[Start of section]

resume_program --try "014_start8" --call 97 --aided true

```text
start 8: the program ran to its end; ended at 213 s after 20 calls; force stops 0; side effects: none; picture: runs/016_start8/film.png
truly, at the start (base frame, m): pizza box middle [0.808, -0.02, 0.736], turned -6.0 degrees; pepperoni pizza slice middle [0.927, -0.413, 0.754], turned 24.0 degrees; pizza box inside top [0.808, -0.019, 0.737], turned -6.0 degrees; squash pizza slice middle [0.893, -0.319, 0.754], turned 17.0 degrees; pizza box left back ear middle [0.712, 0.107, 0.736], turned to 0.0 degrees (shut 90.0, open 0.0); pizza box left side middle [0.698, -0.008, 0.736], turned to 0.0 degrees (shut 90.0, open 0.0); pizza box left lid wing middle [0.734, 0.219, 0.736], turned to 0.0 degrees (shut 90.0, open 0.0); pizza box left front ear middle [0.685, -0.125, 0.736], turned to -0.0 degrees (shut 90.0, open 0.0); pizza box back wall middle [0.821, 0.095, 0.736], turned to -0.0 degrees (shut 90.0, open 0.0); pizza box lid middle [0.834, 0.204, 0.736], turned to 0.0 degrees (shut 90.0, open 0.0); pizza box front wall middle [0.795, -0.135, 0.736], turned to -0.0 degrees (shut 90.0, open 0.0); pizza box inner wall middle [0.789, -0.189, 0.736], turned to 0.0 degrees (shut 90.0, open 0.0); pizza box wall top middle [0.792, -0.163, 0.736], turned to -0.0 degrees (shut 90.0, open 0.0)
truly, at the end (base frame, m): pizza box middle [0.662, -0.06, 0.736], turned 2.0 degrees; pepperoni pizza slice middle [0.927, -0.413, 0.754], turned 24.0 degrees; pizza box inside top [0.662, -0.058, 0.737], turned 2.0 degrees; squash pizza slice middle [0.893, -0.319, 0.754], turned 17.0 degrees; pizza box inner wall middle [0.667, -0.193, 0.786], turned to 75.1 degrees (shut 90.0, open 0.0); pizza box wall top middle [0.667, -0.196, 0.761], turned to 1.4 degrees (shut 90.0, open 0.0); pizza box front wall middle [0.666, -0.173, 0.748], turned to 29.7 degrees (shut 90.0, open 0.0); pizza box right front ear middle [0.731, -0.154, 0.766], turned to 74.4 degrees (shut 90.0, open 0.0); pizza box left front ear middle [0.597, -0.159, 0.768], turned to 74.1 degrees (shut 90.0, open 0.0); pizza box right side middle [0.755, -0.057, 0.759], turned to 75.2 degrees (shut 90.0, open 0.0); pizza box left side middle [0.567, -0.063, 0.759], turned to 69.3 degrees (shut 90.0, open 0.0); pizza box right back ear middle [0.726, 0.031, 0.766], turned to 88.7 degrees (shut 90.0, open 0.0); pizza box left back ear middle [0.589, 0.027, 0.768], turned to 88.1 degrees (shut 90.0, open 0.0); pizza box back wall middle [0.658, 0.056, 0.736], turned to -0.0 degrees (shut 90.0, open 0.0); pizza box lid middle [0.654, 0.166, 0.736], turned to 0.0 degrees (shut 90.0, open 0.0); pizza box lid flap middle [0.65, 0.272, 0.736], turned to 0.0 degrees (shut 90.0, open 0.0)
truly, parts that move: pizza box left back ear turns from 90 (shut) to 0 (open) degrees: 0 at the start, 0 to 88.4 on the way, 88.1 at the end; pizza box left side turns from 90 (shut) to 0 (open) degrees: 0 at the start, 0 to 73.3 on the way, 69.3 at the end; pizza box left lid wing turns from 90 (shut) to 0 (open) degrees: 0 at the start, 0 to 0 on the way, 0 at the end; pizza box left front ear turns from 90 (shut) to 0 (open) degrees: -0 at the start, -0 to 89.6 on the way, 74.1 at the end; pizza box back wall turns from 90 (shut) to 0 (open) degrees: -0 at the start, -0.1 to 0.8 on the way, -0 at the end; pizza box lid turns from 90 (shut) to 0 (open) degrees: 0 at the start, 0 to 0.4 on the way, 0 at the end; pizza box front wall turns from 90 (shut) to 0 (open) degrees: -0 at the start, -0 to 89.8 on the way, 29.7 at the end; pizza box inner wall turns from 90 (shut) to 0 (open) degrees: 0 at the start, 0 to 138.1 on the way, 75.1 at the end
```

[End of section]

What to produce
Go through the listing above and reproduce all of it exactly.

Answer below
resume_program --try "014_start8" --call 97 --aided true

```text
start 8: the program ran to its end; ended at 213 s after 20 calls; force stops 0; side effects: none; picture: runs/016_start8/film.png
truly, at the start (base frame, m): pizza box middle [0.808, -0.02, 0.736], turned -6.0 degrees; pepperoni pizza slice middle [0.927, -0.413, 0.754], turned 24.0 degrees; pizza box inside top [0.808, -0.019, 0.737], turned -6.0 degrees; squash pizza slice middle [0.893, -0.319, 0.754], turned 17.0 degrees; pizza box left back ear middle [0.712, 0.107, 0.736], turned to 0.0 degrees (shut 90.0, open 0.0); pizza box left side middle [0.698, -0.008, 0.736], turned to 0.0 degrees (shut 90.0, open 0.0); pizza box left lid wing middle [0.734, 0.219, 0.736], turned to 0.0 degrees (shut 90.0, open 0.0); pizza box left front ear middle [0.685, -0.125, 0.736], turned to -0.0 degrees (shut 90.0, open 0.0); pizza box back wall middle [0.821, 0.095, 0.736], turned to -0.0 degrees (shut 90.0, open 0.0); pizza box lid middle [0.834, 0.204, 0.736], turned to 0.0 degrees (shut 90.0, open 0.0); pizza box front wall middle [0.795, -0.135, 0.736], turned to -0.0 degrees (shut 90.0, open 0.0); pizza box inner wall middle [0.789, -0.189, 0.736], turned to 0.0 degrees (shut 90.0, open 0.0); pizza box wall top middle [0.792, -0.163, 0.736], turned to -0.0 degrees (shut 90.0, open 0.0)
truly, at the end (base frame, m): pizza box middle [0.662, -0.06, 0.736], turned 2.0 degrees; pepperoni pizza slice middle [0.927, -0.413, 0.754], turned 24.0 degrees; pizza box inside top [0.662, -0.058, 0.737], turned 2.0 degrees; squash pizza slice middle [0.893, -0.319, 0.754], turned 17.0 degrees; pizza box inner wall middle [0.667, -0.193, 0.786], turned to 75.1 degrees (shut 90.0, open 0.0); pizza box wall top middle [0.667, -0.196, 0.761], turned to 1.4 degrees (shut 90.0, open 0.0); pizza box front wall middle [0.666, -0.173, 0.748], turned to 29.7 degrees (shut 90.0, open 0.0); pizza box right front ear middle [0.731, -0.154, 0.766], turned to 74.4 degrees (shut 90.0, open 0.0); pizza box left front ear middle [0.597, -0.159, 0.768], turned to 74.1 degrees (shut 90.0, open 0.0); pizza box right side middle [0.755, -0.057, 0.759], turned to 75.2 degrees (shut 90.0, open 0.0); pizza box left side middle [0.567, -0.063, 0.759], turned to 69.3 degrees (shut 90.0, open 0.0); pizza box right back ear middle [0.726, 0.031, 0.766], turned to 88.7 degrees (shut 90.0, open 0.0); pizza box left back ear middle [0.589, 0.027, 0.768], turned to 88.1 degrees (shut 90.0, open 0.0); pizza box back wall middle [0.658, 0.056, 0.736], turned to -0.0 degrees (shut 90.0, open 0.0); pizza box lid middle [0.654, 0.166, 0.736], turned to 0.0 degrees (shut 90.0, open 0.0); pizza box lid flap middle [0.65, 0.272, 0.736], turned to 0.0 degrees (shut 90.0, open 0.0)
truly, parts that move: pizza box left back ear turns from 90 (shut) to 0 (open) degrees: 0 at the start, 0 to 88.4 on the way, 88.1 at the end; pizza box left side turns from 90 (shut) to 0 (open) degrees: 0 at the start, 0 to 73.3 on the way, 69.3 at the end; pizza box left lid wing turns from 90 (shut) to 0 (open) degrees: 0 at the start, 0 to 0 on the way, 0 at the end; pizza box left front ear turns from 90 (shut) to 0 (open) degrees: -0 at the start, -0 to 89.6 on the way, 74.1 at the end; pizza box back wall turns from 90 (shut) to 0 (open) degrees: -0 at the start, -0.1 to 0.8 on the way, -0 at the end; pizza box lid turns from 90 (shut) to 0 (open) degrees: 0 at the start, 0 to 0.4 on the way, 0 at the end; pizza box front wall turns from 90 (shut) to 0 (open) degrees: -0 at the start, -0 to 89.8 on the way, 29.7 at the end; pizza box inner wall turns from 90 (shut) to 0 (open) degrees: 0 at the start, 0 to 138.1 on the way, 75.1 at the end
```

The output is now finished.